Malgré tout cela et tous les efforts tenus, ce monde insensé reste toujours indifférent envers ces crimes d’écocides. Depuis des décennies déjà, des activistes et des organisations militent pour que la Cour pénale internationale (CPI) de La Haye adopte une loi sur l’écocide et le criminalise. Certains pays ont déjà adopté des lois nationales relatives à l’écocide ; le Vietnam fut le premier, et la Belgique a récemment abouti à une telle législation.

Malgré l’absence d’une loi internationale spécifique destinée à ces crimes, il existe des possibilités juridiques pour poursuivre les acteurs des éco-crimes. Cependant, les militants et les activistes écologiques doivent se mobiliser davantage et plaider plus fortement.

Malheureusement, des instances qualifiées pour réagir à ce problème n’ont rien fait jusqu’à maintenant. On signale ici par exemple le Tribunal Monsanto, qui est un procès citoyen consultatif, sans reconnaissance officielle, cherchant à faire évoluer le droit international sur l’écocide, mais qui n’a pris aucune initiative en rapport avec l’écocide de Gaza. Cela dit, il existe des fondements et des règles de droit international permettant de poursuivre en justice ceux qui portent atteinte à l’environnement.

À titre d’exemple, je me réfère au Statut de Rome, adopté le 17 juillet 1998, lors de la Conférence plénipotentiaire des Nations unies sur la création de la CPI. Ce statut fait référence à la notion d’environnement et à la protection de la nature dans le contexte des conflits armés internationaux.

L’alinéa 2, b-iv de cet article énumère parmi les violations graves des lois et coutumes régissant cette catégorie de conflit: […] le fait de diriger intentionnellement une attaque en sachant qu’elle causera incidemment des pertes en vies humaines dans la population civile, des blessures aux personnes civiles, des dommages aux biens de caractère civil, ou des dommages étendus, durables et graves à l’environnement naturel qui seraient manifestement excessifs par rapport à l’ensemble de l’avantage militaire concret et direct attendu.

On peut également évoquer le droit humanitaire international, fondé sur la Convention de Genève de 1949 et ses protocoles additionnels, notamment le Protocole I de 1977, qui n’a jamais été ratifié par les États-Unis et dont la Russie s’est retirée. Ce protocole défend la protection de l’environnement lors des guerres; son article 55 stipule que la guerre doit être conduite en veillant à protéger l’environnement naturel des dommages durables. Cela découle d’une logique selon laquelle la protection de l’environnement est une condition cruciale pour la protection des humains.

En outre, les dispositions des textes portant sur le génocide peuvent être étendues aux actes d’écocide. D’ailleurs, des chercheurs suggèrent que l’écocide doit être considéré comme la variante écologique du génocide, comme l’a conseillé Céline Bimbenet (2022).

La question reste juste liée, d’une part, à la force du plaidoyer des militants écologistes pour activer ces poursuites judiciaires, et d’autre part, à l’existence d’une volonté internationale d’aller dans ce sens, ce que nous ne croyons malheureusement pas possible, compte tenu de ce que nous avons remarqué durant les phases de déroulement de cette guerre, ainsi que de la manière dont la communauté internationale l’a gérée, marquée d’injustice, de la logique des doubles standards et d’une soumission presque totale à la partie responsable de ces actes écocidaires et génocidaires.

Conclusion

Comme le dit le proverbe, « À quelque chose malheur est bon », la guerre contre Gaza avec ses aspects génocidaires et écocidaires flagrants présente une réelle opportunité pour la communauté internationale d’adopter un arsenal juridique affermi et contraignant portant spécifiquement sur les crimes d’écocide.
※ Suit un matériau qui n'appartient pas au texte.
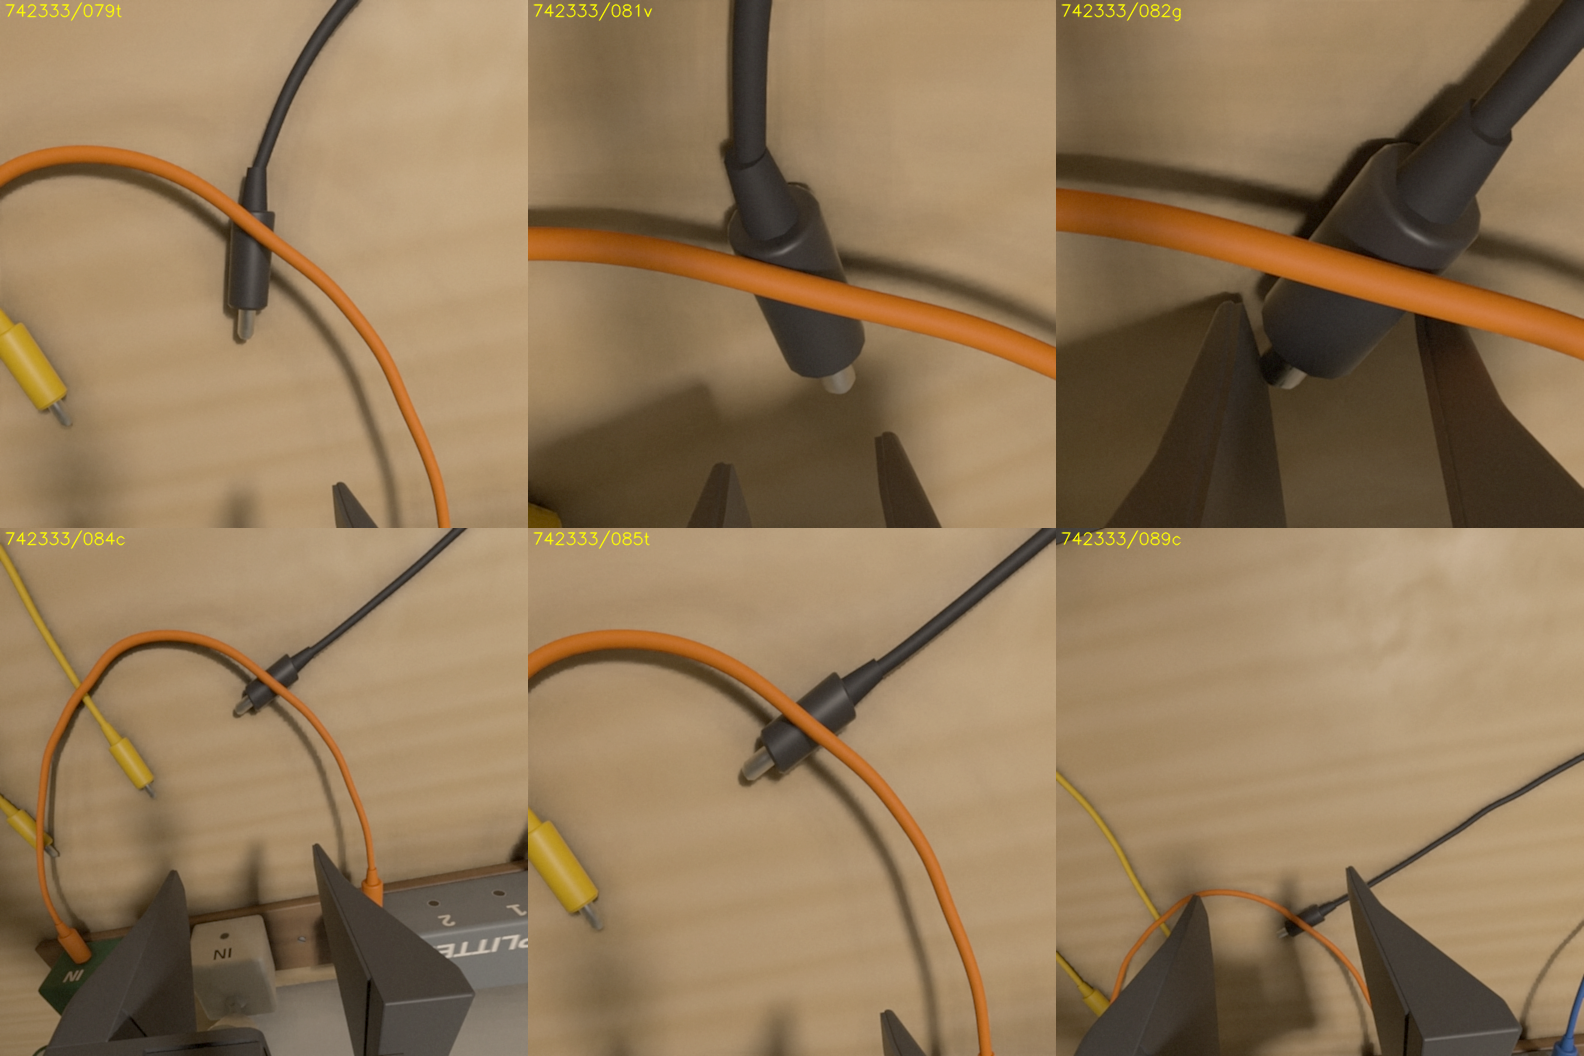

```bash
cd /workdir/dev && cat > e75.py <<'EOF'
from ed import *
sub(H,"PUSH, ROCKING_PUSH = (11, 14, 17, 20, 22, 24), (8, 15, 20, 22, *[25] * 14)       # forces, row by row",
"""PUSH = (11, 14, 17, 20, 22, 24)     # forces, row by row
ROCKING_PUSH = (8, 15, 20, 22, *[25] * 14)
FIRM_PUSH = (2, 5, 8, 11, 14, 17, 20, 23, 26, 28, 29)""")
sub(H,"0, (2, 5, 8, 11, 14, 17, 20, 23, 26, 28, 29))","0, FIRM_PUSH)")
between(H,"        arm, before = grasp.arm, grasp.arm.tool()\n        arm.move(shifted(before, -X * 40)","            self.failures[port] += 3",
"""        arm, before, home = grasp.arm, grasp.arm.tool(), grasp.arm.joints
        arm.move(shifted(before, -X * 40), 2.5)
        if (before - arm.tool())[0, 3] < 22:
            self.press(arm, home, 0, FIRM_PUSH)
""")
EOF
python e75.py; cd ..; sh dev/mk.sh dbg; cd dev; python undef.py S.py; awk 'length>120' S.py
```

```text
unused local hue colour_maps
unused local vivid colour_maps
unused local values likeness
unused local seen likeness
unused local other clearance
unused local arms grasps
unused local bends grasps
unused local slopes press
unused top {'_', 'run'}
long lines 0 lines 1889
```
Mais en attendant, il faut avoir recours à ce qui est actuellement disponible pour poursuivre et punir les acteurs de ces crimes. Sinon, personne n’aura plus le droit de brandir des slogans environnementaux et de s’en vanter ou de prononcer des discours dans des forums et exprimer le soutien, qui n’est que fictif aux questions écologiques.

Entre ceci et cela, la question la plus déconcertante demeure : comment la majorité écrasante des activistes et des militants écologistes ignorent-ils ce flagrant écocide de Gaza et restent indifférents? J’espère qu’eux aussi ne tomberont pas dans la farce du double standard comme les puissants de ce monde insensé.